無理矢理されることに慣れた俺に、今度はじわりと心を揺さぶろうと優しい拷問をする。

揺さぶられて嫌がる姿が好きなだけ。
きっと本当に好きになられたら飽きて捨てるに違いない。


壊したい。壊れて欲しくない。
繋がりたい。嫌がって抵抗して欲しい。
手に入らないものしか愛せない。

相反した思考はどうしようもないくらいに最低で醜い。

ねじまがりすぎだ。
こんなの付き合ってられるか。



「俺の事、好きにならないでね」



海斗さんはお気に入りのガラス細工を扱うような手付きで、俺の頬を撫でた。


この人は、手に入らないものしか愛せない。


悪趣味すぎる。


「なんで、俺なんだよ」


掠れた声で呟いた。
彼は唇を塞ぐようにもう一度俺に口付ける。

俺はただ呆然と立ち尽くすだけ。


「生意気で馬鹿で賢くて丈夫そうで。
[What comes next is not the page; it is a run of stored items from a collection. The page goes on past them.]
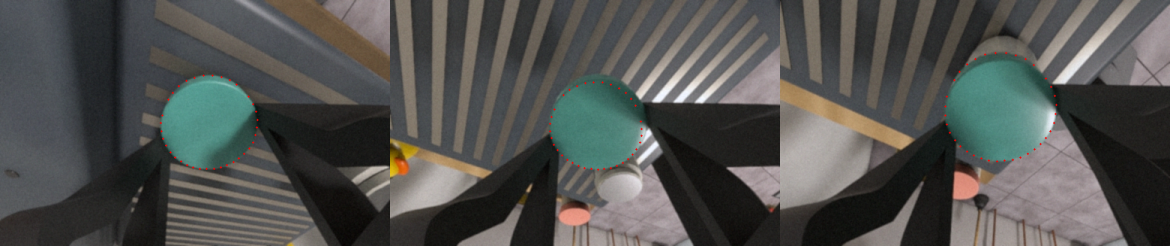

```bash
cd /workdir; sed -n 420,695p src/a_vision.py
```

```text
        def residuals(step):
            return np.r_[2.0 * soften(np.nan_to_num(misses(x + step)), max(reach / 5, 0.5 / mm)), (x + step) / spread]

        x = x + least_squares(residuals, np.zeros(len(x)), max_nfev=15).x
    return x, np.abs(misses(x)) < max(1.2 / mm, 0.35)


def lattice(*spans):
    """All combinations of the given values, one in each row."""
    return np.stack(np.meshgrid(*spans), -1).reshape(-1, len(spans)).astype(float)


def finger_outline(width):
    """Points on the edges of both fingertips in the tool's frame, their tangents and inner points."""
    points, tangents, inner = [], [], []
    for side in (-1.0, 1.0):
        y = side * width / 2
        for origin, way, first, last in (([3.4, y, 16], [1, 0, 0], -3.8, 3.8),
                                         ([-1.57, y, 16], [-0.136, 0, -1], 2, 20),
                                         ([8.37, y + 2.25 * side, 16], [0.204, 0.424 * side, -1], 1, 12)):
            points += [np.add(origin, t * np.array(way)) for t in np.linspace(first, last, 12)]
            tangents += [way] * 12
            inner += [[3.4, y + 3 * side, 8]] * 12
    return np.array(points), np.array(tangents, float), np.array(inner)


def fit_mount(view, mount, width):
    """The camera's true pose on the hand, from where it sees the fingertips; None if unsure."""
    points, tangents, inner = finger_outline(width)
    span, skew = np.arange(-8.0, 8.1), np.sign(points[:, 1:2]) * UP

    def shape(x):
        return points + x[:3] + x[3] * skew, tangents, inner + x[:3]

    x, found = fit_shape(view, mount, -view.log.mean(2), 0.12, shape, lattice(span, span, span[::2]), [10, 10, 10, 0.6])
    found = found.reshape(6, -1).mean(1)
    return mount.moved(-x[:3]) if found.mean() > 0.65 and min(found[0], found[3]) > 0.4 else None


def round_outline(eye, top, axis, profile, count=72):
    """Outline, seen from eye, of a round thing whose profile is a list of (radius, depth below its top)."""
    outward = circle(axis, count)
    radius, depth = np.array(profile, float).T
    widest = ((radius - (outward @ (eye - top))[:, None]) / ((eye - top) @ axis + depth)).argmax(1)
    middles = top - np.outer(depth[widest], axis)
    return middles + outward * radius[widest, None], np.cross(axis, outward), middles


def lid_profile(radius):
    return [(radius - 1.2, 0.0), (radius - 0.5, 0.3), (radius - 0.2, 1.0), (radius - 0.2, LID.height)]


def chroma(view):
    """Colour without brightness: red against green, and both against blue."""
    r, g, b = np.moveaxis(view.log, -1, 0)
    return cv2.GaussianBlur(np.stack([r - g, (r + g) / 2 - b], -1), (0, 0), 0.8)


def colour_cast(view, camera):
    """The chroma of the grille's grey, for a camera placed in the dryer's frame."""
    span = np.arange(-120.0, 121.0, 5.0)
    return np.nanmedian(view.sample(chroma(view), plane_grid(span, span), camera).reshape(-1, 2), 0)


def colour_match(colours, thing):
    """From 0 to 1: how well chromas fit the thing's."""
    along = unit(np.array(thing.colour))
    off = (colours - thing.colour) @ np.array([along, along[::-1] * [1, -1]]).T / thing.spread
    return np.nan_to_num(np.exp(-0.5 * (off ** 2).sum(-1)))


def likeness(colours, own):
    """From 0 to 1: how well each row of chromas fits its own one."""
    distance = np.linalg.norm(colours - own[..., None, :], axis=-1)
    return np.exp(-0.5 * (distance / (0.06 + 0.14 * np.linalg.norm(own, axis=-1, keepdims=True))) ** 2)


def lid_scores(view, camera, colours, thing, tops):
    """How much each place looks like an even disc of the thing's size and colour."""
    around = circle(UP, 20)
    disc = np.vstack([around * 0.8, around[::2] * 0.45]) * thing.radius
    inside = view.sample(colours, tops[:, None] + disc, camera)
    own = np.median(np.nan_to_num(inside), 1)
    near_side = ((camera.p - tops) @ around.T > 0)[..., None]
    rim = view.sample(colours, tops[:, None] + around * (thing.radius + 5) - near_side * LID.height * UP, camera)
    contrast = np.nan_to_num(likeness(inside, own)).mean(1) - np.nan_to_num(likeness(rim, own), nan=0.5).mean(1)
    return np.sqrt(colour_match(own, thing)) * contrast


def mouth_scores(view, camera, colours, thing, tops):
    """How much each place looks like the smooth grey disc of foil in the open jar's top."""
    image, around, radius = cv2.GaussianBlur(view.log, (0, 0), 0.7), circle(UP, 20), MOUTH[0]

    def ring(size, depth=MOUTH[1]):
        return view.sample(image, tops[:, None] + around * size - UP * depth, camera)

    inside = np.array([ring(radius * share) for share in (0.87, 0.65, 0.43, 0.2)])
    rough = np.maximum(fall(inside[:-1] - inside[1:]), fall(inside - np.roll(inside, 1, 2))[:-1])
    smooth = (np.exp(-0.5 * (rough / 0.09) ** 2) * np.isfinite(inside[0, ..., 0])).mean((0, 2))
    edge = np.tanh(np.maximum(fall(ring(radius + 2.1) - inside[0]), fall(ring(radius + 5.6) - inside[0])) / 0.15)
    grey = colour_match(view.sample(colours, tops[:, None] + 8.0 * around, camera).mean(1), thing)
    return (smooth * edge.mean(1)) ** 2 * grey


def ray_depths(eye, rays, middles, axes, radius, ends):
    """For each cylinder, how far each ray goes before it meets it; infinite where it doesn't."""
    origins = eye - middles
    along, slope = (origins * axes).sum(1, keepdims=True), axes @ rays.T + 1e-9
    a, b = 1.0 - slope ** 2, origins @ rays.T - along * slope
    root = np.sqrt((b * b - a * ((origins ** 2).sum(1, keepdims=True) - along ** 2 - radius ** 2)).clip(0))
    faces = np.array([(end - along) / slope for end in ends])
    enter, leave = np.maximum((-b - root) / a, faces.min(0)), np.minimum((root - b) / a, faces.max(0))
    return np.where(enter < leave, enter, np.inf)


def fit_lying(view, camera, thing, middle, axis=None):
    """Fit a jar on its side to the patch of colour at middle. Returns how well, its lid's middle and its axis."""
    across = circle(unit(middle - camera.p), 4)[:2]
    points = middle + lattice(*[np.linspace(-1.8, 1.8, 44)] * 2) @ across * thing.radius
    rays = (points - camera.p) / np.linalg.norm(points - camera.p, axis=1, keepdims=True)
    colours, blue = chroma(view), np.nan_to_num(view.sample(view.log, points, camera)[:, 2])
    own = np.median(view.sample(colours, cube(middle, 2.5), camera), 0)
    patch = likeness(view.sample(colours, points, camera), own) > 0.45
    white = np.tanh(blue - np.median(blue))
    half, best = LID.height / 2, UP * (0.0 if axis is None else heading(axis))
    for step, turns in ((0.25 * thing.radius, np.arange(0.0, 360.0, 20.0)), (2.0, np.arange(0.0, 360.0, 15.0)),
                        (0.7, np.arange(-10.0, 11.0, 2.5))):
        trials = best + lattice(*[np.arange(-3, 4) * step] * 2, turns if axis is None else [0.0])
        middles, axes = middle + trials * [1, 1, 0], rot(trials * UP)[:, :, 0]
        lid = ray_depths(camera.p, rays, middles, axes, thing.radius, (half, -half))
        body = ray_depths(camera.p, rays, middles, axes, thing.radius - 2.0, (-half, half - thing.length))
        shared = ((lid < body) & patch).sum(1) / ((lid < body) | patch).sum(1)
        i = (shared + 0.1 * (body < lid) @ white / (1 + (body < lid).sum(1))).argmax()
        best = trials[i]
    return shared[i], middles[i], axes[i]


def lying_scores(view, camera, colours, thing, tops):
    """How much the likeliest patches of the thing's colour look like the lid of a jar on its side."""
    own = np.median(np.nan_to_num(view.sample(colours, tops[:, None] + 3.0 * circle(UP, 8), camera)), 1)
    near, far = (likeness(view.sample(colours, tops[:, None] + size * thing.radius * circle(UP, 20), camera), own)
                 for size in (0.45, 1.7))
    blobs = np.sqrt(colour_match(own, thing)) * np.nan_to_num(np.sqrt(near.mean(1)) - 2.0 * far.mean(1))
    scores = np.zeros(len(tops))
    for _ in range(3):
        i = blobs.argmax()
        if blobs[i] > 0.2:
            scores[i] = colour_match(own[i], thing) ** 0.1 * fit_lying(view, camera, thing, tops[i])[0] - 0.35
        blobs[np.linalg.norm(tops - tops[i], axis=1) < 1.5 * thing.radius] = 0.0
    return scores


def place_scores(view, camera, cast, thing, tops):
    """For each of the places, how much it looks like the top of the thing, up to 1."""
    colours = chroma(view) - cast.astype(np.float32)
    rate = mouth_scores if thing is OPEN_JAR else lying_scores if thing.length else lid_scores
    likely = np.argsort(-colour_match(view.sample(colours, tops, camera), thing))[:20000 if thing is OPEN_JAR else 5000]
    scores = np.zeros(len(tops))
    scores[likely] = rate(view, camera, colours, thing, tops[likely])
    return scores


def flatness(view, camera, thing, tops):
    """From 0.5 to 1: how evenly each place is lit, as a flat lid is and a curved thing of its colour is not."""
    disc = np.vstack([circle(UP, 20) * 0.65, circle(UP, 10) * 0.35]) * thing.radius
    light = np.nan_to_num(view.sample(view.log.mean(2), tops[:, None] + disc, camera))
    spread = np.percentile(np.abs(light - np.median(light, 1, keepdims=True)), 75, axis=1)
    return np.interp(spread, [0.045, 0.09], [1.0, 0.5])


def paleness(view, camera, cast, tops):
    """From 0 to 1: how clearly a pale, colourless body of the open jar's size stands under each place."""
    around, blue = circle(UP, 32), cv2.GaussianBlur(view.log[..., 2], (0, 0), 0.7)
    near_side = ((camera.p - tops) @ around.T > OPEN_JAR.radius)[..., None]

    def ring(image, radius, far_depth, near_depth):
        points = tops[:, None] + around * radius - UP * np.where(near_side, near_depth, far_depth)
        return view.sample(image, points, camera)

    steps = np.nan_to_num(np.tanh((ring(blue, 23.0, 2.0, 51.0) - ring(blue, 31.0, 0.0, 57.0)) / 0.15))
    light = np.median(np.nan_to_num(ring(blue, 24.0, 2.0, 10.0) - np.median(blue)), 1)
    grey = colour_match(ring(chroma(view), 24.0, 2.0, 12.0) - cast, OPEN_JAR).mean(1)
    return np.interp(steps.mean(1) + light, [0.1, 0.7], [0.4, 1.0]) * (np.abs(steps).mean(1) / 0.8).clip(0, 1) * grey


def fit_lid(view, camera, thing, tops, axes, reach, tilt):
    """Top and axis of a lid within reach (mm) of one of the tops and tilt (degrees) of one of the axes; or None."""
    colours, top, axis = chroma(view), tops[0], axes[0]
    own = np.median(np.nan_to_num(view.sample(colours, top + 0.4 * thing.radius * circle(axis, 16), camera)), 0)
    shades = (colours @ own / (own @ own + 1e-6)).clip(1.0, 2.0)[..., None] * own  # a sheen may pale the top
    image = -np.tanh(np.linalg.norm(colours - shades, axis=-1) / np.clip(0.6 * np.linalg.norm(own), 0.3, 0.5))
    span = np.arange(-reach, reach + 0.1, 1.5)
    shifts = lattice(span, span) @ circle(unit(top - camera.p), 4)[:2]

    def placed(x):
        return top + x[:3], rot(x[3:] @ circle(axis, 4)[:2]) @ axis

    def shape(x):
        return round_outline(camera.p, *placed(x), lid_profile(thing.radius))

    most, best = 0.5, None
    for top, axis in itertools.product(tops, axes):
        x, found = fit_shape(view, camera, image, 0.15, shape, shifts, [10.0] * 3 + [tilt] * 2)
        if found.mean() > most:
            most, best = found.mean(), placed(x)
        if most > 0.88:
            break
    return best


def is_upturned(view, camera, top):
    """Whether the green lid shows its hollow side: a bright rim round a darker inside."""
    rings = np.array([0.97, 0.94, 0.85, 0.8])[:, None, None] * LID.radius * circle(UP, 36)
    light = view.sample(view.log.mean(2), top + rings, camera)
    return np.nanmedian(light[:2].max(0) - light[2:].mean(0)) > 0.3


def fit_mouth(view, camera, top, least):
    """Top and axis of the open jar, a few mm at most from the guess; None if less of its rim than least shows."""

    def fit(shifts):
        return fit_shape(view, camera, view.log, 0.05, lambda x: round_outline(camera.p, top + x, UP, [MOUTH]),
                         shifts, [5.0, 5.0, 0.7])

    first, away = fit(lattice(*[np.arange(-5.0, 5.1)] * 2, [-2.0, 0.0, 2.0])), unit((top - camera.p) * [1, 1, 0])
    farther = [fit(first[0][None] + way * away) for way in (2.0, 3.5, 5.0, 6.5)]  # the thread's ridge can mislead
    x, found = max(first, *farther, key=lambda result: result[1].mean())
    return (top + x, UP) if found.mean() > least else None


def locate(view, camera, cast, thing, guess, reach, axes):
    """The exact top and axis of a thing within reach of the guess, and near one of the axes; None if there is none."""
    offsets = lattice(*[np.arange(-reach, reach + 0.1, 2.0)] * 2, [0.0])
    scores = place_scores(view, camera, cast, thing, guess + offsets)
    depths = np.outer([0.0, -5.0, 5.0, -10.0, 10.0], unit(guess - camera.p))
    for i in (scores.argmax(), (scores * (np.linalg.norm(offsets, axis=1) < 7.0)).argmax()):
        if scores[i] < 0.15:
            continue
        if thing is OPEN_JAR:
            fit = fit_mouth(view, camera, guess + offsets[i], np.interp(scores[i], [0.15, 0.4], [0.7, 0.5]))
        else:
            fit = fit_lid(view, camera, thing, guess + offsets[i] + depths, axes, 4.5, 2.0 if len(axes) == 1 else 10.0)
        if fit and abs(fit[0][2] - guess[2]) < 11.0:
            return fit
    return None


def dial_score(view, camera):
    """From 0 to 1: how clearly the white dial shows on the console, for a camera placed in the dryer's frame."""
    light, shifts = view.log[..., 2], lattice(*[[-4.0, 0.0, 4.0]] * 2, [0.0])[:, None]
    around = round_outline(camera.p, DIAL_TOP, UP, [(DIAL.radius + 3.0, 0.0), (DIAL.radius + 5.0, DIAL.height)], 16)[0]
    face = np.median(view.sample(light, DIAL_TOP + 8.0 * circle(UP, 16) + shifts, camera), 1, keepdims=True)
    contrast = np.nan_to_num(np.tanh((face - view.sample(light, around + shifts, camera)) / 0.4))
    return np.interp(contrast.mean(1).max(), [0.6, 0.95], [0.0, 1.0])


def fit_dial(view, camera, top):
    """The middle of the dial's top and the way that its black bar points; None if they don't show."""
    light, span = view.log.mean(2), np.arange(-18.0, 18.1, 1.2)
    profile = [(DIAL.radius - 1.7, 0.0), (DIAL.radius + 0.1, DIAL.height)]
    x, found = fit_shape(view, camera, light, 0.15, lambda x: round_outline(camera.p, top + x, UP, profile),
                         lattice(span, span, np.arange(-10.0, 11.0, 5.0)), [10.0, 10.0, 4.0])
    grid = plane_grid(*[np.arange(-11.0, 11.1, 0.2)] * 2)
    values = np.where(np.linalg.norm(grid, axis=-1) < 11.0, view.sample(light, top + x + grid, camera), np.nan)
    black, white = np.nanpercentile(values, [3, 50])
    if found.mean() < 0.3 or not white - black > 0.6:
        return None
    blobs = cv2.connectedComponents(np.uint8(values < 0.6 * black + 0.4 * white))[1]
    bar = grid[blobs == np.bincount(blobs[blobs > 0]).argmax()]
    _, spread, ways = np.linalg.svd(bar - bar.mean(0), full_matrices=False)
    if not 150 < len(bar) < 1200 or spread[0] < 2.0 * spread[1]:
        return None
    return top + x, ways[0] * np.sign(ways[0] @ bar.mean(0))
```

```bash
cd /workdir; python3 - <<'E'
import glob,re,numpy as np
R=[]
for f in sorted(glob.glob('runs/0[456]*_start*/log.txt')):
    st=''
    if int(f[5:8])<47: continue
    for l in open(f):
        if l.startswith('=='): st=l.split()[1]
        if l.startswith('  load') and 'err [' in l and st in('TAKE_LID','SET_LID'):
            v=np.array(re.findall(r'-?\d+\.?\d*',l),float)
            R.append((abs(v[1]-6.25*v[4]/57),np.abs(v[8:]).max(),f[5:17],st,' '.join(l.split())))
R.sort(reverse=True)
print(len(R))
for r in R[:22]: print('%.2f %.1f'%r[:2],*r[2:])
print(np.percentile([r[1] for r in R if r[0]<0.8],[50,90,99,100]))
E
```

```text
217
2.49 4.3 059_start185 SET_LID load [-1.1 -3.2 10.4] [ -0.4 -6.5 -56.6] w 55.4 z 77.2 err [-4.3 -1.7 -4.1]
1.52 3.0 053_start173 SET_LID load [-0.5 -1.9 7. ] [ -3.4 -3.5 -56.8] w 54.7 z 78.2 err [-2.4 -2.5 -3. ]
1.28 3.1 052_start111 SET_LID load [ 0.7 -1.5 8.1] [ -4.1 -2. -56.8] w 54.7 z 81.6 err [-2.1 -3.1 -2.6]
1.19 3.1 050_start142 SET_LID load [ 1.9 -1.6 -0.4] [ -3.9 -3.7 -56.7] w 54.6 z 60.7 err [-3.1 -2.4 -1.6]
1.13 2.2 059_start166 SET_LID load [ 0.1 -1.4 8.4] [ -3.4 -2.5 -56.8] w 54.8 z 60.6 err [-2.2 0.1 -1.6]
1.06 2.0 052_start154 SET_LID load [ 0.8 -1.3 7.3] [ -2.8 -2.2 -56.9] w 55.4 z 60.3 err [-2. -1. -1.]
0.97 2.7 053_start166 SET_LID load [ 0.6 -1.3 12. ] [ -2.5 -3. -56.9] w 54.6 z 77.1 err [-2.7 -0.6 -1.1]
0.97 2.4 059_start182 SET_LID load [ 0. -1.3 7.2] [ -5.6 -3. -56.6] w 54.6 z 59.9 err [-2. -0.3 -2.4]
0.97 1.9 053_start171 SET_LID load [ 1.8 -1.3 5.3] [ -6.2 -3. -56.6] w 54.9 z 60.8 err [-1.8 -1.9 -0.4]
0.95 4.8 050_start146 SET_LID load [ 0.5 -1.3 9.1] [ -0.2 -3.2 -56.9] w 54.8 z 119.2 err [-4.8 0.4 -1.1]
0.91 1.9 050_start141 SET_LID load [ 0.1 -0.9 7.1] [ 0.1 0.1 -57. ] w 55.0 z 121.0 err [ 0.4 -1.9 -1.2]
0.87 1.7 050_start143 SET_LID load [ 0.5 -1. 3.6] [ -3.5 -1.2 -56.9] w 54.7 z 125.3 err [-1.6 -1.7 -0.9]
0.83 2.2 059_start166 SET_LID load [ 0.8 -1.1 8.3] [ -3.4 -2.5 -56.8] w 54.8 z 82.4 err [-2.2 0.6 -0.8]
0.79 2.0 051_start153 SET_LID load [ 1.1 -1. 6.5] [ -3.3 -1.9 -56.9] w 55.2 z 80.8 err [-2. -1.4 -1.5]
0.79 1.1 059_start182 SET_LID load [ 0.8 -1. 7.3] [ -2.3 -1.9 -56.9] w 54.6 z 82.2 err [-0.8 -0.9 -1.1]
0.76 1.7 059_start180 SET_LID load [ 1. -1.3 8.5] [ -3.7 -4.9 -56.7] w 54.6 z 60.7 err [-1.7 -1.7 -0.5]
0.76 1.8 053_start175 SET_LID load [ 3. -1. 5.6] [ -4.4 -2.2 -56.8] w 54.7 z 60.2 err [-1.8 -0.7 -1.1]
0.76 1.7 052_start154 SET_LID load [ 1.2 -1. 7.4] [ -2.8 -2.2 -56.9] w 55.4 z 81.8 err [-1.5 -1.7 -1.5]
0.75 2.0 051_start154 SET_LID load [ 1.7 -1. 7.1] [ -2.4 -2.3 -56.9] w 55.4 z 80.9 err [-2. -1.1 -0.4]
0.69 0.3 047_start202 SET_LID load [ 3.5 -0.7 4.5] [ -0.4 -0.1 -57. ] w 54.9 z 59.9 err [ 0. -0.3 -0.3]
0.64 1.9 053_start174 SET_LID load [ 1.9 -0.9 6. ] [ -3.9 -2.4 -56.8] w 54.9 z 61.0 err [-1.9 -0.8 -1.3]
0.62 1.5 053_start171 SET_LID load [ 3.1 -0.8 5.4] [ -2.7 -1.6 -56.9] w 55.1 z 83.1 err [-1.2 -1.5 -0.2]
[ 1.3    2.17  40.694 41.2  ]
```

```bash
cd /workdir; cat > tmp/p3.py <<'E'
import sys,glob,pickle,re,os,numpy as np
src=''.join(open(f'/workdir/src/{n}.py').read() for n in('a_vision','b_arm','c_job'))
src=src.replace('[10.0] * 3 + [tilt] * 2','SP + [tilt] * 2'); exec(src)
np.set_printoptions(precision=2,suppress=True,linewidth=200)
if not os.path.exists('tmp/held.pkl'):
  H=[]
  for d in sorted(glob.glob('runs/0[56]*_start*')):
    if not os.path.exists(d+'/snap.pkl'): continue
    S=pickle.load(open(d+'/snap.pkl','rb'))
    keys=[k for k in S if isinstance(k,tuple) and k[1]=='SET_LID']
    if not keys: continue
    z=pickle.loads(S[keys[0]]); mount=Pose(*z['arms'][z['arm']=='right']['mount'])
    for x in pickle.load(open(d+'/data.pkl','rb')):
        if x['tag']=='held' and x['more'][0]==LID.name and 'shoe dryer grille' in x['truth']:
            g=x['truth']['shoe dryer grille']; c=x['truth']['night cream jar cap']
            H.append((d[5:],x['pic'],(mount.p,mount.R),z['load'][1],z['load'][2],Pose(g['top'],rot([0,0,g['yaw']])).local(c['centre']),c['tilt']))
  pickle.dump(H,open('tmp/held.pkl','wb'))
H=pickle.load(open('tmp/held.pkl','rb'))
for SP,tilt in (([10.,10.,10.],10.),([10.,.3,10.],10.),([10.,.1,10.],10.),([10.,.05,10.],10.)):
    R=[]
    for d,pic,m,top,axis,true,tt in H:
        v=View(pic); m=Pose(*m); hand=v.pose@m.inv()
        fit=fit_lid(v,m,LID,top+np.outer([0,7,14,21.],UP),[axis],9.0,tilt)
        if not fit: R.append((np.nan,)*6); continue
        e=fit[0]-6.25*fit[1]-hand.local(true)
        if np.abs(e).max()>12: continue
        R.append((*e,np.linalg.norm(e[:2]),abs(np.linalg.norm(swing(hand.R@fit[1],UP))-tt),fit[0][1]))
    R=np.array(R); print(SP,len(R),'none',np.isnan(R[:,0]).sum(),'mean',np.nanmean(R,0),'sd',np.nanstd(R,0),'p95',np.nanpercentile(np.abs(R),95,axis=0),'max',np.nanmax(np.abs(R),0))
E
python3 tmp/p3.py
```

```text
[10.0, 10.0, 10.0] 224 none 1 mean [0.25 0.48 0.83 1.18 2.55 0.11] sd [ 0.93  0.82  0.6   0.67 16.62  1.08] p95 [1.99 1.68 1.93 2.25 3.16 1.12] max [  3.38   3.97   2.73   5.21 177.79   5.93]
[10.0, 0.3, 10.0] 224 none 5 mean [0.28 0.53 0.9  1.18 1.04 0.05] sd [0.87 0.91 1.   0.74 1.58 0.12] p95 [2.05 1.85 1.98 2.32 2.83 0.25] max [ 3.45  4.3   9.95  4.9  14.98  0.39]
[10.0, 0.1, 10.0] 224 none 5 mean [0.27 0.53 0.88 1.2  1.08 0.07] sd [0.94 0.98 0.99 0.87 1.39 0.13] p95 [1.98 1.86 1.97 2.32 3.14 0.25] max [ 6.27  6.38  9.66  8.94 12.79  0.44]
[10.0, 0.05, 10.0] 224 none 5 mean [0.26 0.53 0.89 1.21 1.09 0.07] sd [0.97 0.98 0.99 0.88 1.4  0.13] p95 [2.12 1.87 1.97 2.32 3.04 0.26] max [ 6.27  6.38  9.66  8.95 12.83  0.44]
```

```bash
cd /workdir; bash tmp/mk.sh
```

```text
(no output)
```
お前、これ以上無いくらいにぶっ壊したくなる」


冷えた目。
唇が触れるような位置で言われた答えはこれ以上無いくらいに最低だった。


「ほんと、やめてくれ」


泣きそうになりながら言うと、彼は満足そうに笑う。


気付けばいつの間にか蜘蛛の巣の上にいた。
もがけばもがくほど身動きが取れなくなる。
性格の悪い蜘蛛はぎりぎりの逃げ道をちらつかせながら俺をゆっくりと嬲り殺そうとする。


けれど俺は彼が飽きるまで、もがき続けるしかない。


最悪だ。

呟いた声が闇夜に響いて消えた。